Game Theory

Metroid Prime 4's villain has been hiding in plain sight for over a decade

Three past Metroid games hint at what's coming in the upcoming sequel.

Waiting for details on Metroid Prime 4 is torture. First announced during Nintendo’s E3 2017 showcase, the game has been totally MIA since with the exception of a vague logo. The last time we heard from it was almost exactly two years ago when Nintendo restarted production on the game and handed the reigns to developer Retro Studios.

When are we going to see it again? Realistically, not until the end of 2021 at the earliest. Considering that production was fully restarted in January 2019, it’s hard to imagine two years is enough time to bring the rebooted project to life. For comparison, Super Mario Odyssey took around four years to make. The most realistic hope is for an E3 2022 Nintendo Direct grand unveiling.

That means anyone who's hungry for details won't find much for the highly anticipated sequel. Luckily, details about its potential story are hiding in plain sight ... so long as you know where to find them.

The theory? Metroid Prime 4’s main antagonist is a rival bounty hunter named Sylux.

The most dedicated Metroid fans will recognize that name from a handful of games. The character has popped up three times in the series, though in unexpected places. Sylux first appeared in Metroid Prime: Hunters, a multiplayer first-person shooter on the Nintendo DS. Sylux is one of six bounty hunters who Samus must fight throughout the game.

There’s only one key detail known about him: Sylux absolutely despises the Galactic Federation and anyone that works with it. That includes Metroid’s heroine, Samus Aran. Why he hates the Federation so much is a mystery, but he does wear a stolen set of Federation armor.

Sylux was little more than a side-character in a game that demanded more bounty hunters, but that wasn’t the last we saw of him. The most convincing evidence of his involvement in the upcoming sequel comes during the secret ending of Metroid Prime 3: Corruption. Players who beat the game at 100 percent are treated to a scene that ends with a mysterious spaceship stalking Samus. As it turns out, that ship belongs to Sylux.

When the Prime trilogy wrapped up in 2007, it seemed at the time like that tease wouldn’t amount to anything. Surprisingly, the character showed up not too long ago in 2016’s much-maligned Metroid Prime: Federation Force. The multiplayer game ends with the Federation securing a Metroid egg. All seems well until Sylux makes a shocking return at the tail end, breaking into the base and hatching the egg with a laser.

Considering that the title came out in 2016 and Metroid Prime 4 was announced one year later, it seems to be a direct setup for Nintendo’s sequel hidden in a Nintendo 3DS game that few played.
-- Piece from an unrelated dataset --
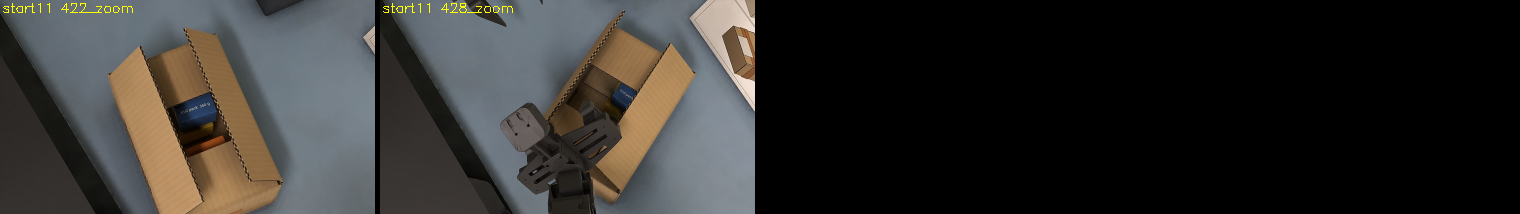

The decade’s worth of clues points to Sylux kidnapping a Metroid as part of a mission to get revenge on the Galactic Federation and Samus by proxy.

If that sounds far-fetched, Nintendo itself has been vocal about wanting to tell Sylux’s story. In an interview with Eurogamer in 2015, Metroid Prime producer Kensuke Tanabe confirmed the ship in Metroid Prime 3 belonged to Sylux and said, “Personally I'd like to create a story centering around Sylux and Samus. We've done a story based on the Hunters, and this time around we're doing a story on the Galactic Federation. I would like to cross the two over in the future.”

Naturally, it’s always possible that plans have shifted significantly here. Metroid Prime 4’s development was restarted from scratch, and it’s unclear if that means its original story has gone out the window as well. But with how much Nintendo has laid the groundwork for a narrative slow burn, it’d be surprising for over a decade’s worth of teasers to get thrown out the window entirely.

So for fans who are waiting patiently for the next bit of information on the game, consider revisiting a few oldies to start piecing your own Sylux fan theories together.

Metroid Prime 4 is currently in development.